Monday, 21 September 2015

Further Russian Air Force reinforcements arrive in Syria, Su-25 ’Frogfoots’ join the fray


By Stijn Mitzer and Joost Oliemans

After the sighting of Su-30MS' and Su-24M2s over Syrian airspace just days ago, new satellite imagery acquired by Stratfor and AllSource Analysis dating from the 20th of September has now revealed the presence of twelve Su-25 'Frogfoots' being assembled at Hmeemeem/Bassel al-Assad IAP for a total of twenty Russian combat aircraft now confirmed to be deployed in Syria. Around the same time, U.S. officials claimed that no less than twenty-eight combat aircraft and up to twenty helicopters have now been stationed in Syria as part of wider Russian deployment of military personnel in Syria.

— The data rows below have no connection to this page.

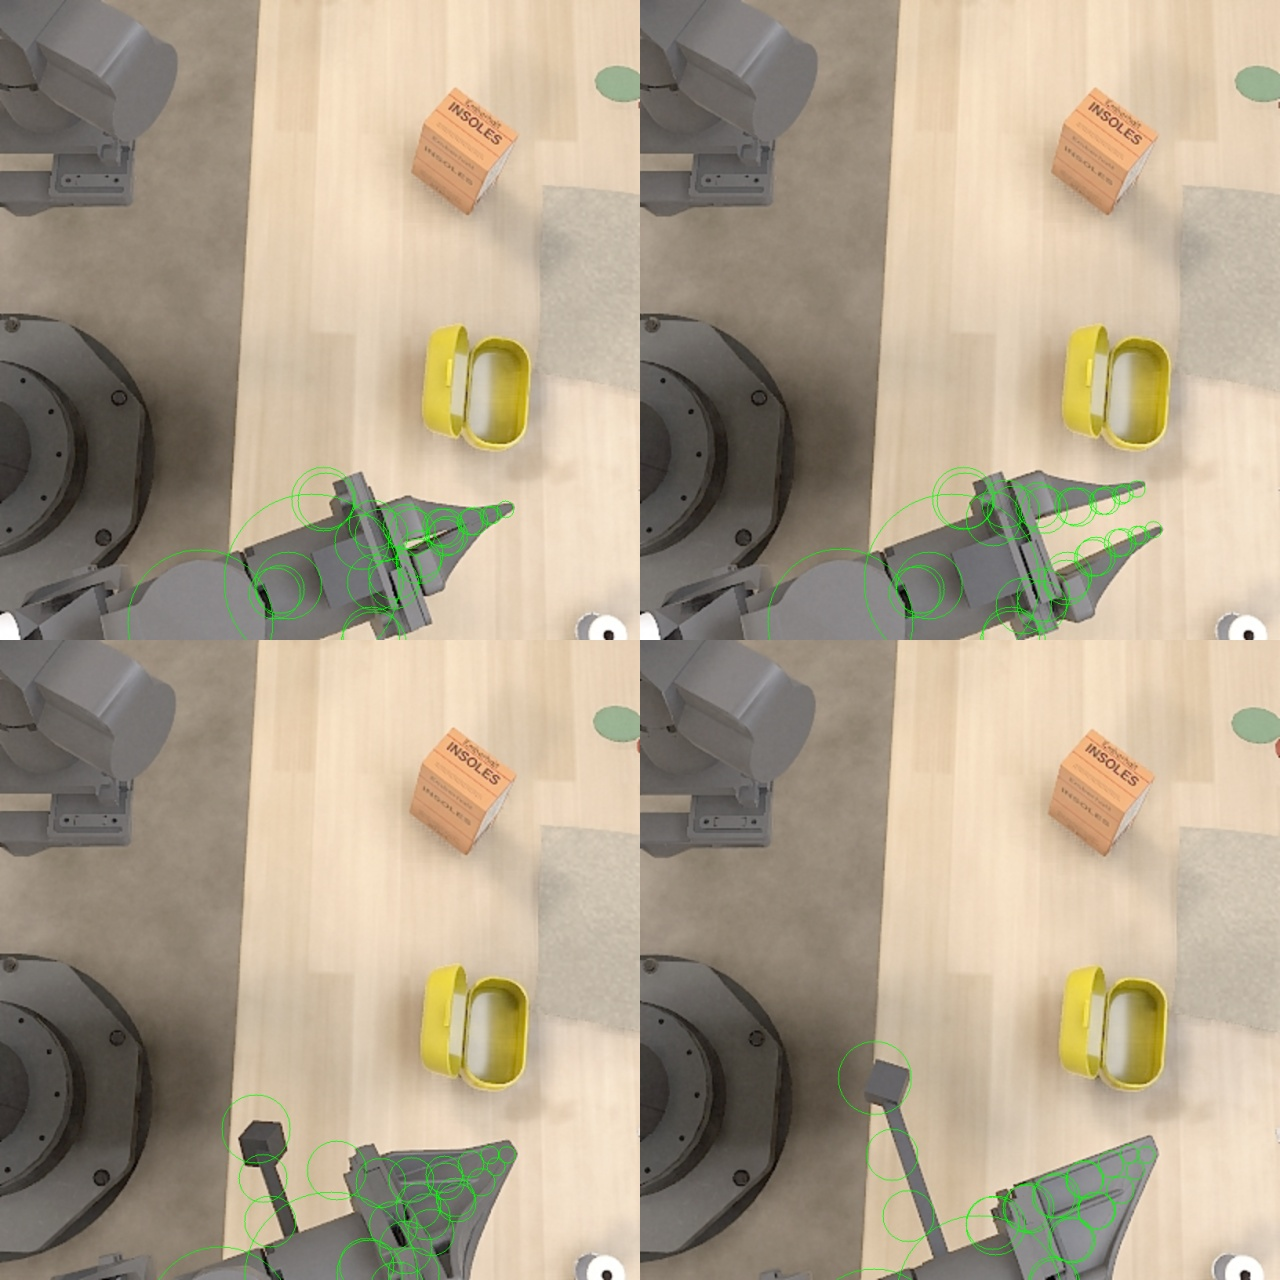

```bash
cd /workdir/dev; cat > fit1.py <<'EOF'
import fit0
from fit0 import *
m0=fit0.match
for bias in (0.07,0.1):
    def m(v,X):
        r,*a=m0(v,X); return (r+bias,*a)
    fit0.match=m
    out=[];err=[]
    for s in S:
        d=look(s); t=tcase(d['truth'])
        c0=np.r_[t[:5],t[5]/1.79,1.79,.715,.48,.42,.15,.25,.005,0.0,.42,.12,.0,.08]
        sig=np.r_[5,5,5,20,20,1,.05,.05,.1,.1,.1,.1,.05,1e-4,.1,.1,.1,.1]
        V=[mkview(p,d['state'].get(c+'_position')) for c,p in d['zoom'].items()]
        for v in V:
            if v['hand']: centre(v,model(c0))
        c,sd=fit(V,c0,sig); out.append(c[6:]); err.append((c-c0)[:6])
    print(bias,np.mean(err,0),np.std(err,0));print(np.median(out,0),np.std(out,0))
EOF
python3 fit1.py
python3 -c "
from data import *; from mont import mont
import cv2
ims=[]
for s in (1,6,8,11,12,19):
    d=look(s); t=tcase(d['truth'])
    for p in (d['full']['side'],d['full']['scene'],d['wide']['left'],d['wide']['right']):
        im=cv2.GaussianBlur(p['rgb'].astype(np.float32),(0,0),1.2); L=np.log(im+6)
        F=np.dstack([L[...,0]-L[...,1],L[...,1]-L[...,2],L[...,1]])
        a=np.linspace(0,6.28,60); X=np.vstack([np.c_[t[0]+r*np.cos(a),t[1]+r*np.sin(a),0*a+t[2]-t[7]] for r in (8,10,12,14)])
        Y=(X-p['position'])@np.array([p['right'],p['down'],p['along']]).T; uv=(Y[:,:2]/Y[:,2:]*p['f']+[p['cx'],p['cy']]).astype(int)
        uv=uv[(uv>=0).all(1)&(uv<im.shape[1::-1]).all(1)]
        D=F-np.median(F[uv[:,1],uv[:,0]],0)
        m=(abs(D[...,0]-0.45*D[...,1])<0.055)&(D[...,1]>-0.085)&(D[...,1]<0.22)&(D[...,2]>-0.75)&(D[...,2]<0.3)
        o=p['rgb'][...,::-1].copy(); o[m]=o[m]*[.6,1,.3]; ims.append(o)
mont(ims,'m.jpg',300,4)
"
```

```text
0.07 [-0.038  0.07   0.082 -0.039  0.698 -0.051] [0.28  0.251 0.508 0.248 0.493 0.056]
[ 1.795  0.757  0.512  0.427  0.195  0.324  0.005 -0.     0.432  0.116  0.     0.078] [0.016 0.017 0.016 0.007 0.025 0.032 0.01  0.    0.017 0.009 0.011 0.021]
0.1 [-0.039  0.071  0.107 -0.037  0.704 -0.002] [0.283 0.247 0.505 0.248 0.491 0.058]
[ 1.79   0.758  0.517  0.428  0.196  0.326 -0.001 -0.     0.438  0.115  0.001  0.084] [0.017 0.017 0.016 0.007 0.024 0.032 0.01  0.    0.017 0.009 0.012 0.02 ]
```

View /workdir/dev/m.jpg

The aerial strength of this Russian expeditionary force now totals an impressive twelve Su-24M2 and four Su-30SM fighter-bombers and another twelve Su-25 ground-attack aircraft in addition to up to twenty helicopters, mainly Mi-24/35s and a few Mi-17s and unmanned aerial vehicles (UAVs). The Su-24M2s have however not yet been seen on satellite imagery of Hmeemeem/Bassel al-Assad IAP, which may appear on later satellite imagery or have since been stationed elswhere, T4 being a logical choice considering it already houses the SyAAF's Su-24 fleet.

 

 

Reports of UAVs operating from Hmeemeem/Bassel al-Assad IAP are not surprising given the sheer size of the Russian contingent deployed in Syria. The first Russian UAVs were already spotted over Syria on the 21st of July 2015, a mission which might now have been expanded with larger types of UAVs.

While the exact goals behind the mass deployment of Russian military personnel, equipment, vehicles and aircraft remain unknown, a sudden offensive spearheaded by Russia might result in completely different results then one undertaken by the regime. Another possibility is that Russia will refrain from a large scale deployment of troops to the frontline and instead will participate with its aerial assets first, which might reach up to fifty aircraft and helicopters in size in the coming days.


The Su-25s, all nicely lined up, represent an excellent Close Air Strike (CAS) force, and could utilise their large payloads to provide continuing support to ground forces during any offensive. Especially when equipped with modern Russian guided munitions, these aircraft greatly improve upon the SyAAF's own ground attack capabilities, and are rugged enough to endure most of the light anti-air weaponry most parties in Syria can throw at it.

One can safely say that the deployment of Russian military forces to Syria means that the regime will be able to hold on to power, with any transition to a unity-government without Assad highly unlikely. Although appearing to be a military operation only, the deployment forces the opposition back to the negotiation table under much less favourable terms, a fact resounded in the so far mild international response to the move.